No último domingo, fui parar no hospital por uma dor de garganta. Foi um dia amargo. Tenho traumas com esse tipo de dor. Em 2017, uma situação parecida quase me tirou do Caminho de Compostela.
Lembro do dia em que acordei na Espanha e percebi que a dor que sentia podia ser pior do que um resfriado. Então caminhei até Carrión de Los Condes, a cidade destino da vez, enquanto a inflamação e meu medo aumentavam. O corpo já estava cansado demais para lidar com esse problema.
Carrión era uma vila pequena, de poucas ruas: uma pracinha que dava para a igreja, uma paróquia de pedras ao lado da praça, um albergue de peregrinos do outro. Tudo na cidade acontecia ao redor da praça.
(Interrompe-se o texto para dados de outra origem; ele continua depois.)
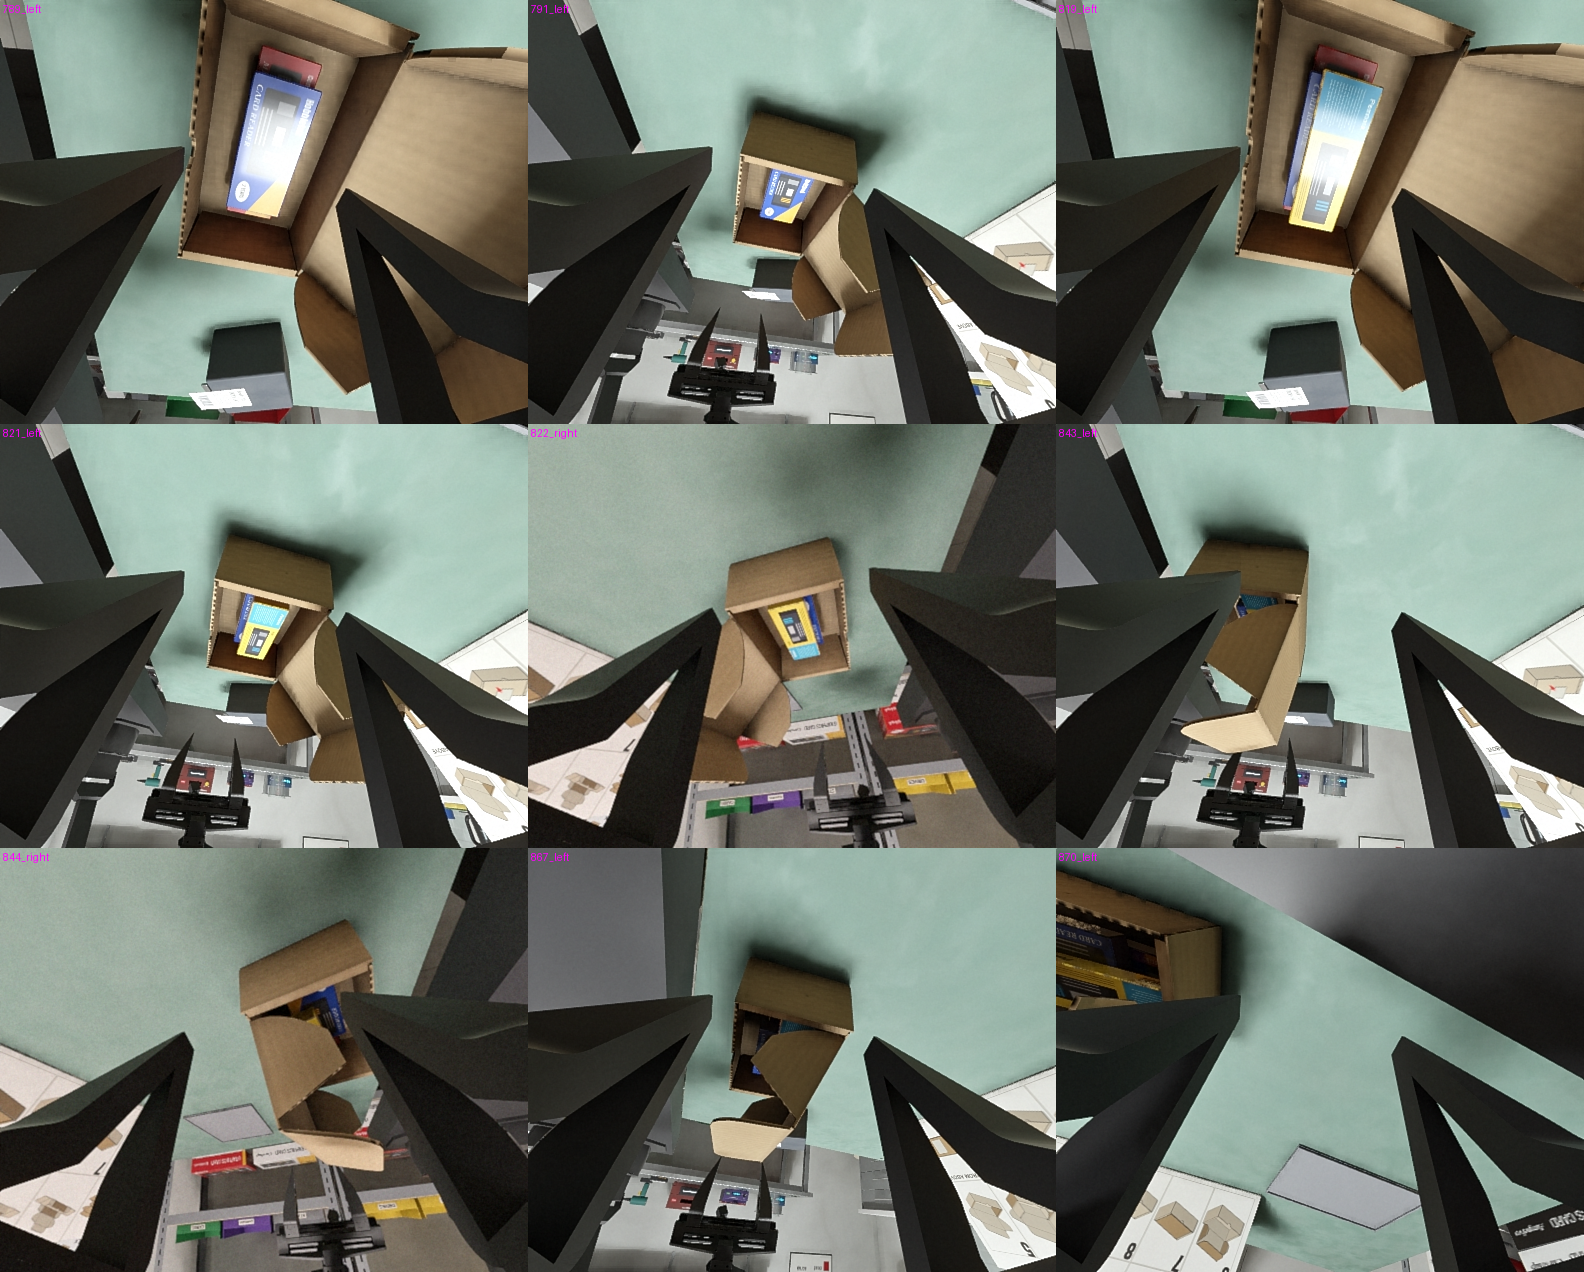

Me lembro de chegar e ir direto à um hospital. Fui a um pronto-socorro que ficava perto da praça. Sem êxito. O lugar estava fechado. Voltei à praça desanimado, com dores e fome. Encontrei Maitê, amiga espanhola, que me acompanhou ao restaurante. Mal comi. Não conseguia engolir, só chorava de dor e medo. Depois, na volta ao albergue, passei por uma roda de irmãs benedictinas, que viram minha dor e me ampararam. “Você precisa ir ao médico”, disse uma delas. “Mas já fui e estava fechado”, respondi com a pouca voz que restava. “Pois diga que é uma emergência e que você é um peregrino. Eles vão te atender”.
Então Maitê foi comigo. Chegamos à porta do pronto-socorro, bati, demorou a aparecer alguém, que nos disse que estava fechado. “Mas é uma emergência. Somos peregrinos”, Maitê respondeu. E as portas se abriram, como mágica. Uma enfermeira me recebeu e me disse que o médico já estava vindo. E ele veio: um senhor baixinho, falando espanhol devagar, me ouvindo, mesmo com minha pouca voz. Olhou a garganta, fez perguntas sobre minha rotina, minha caminhada, minha alimentação... No fim, me perguntou o que eu queria fazer. Fiquei sem entender. Repetiu: “Você quer continuar o Caminho?”. Eu disse que sim. “Pois você vai e vai conseguir”, respondeu antes de ir a uma sala ao lado e voltar com um saco de remédios.
Me deu antibióticos, anti-inflamatórios e analgésicos. Escreveu todas as orientações num papel, remédio por remédio, com a hora e dosagem para cada um. “Vamos pegar pesado, mas vai funcionar”. Me pediu que em três dias eu visitasse um hospital na cidade em que estivesse hospedado, para uma reavaliação. Depois pegou minha mão e me desejou “Buen Camino!”. Não me contive e o abracei. Como foi doce a atenção do médico comigo.
Saímos do hospital, Maitê me segurava pelo braço enquanto eu chorava. Não era sobre a dor nem sobre a cura, era sobre o doce em um dia amargo. Agora tinha esperança no meu medo.
Agradeci à Maitê pela companhia, peguei um punhado de remédios e comecei a tomar assim que pude. Tomei à noite também. Tive febre pela madrugada. No outro dia, como mágica de novo, acordei com a garganta melhor. Também tinha um pacote de balas de hortelã ao lado do meu travesseiro.
Carlos, meu amigo de Madrid, me disse que o doce era para combater os dias amargos. E assim fui vencendo os longos dias de caminhada, com a doçura dos amigos. E um pacote de balas de hortelã no bolso.
No último domingo, eu não tinha as balas, mas tinha essa lembrança.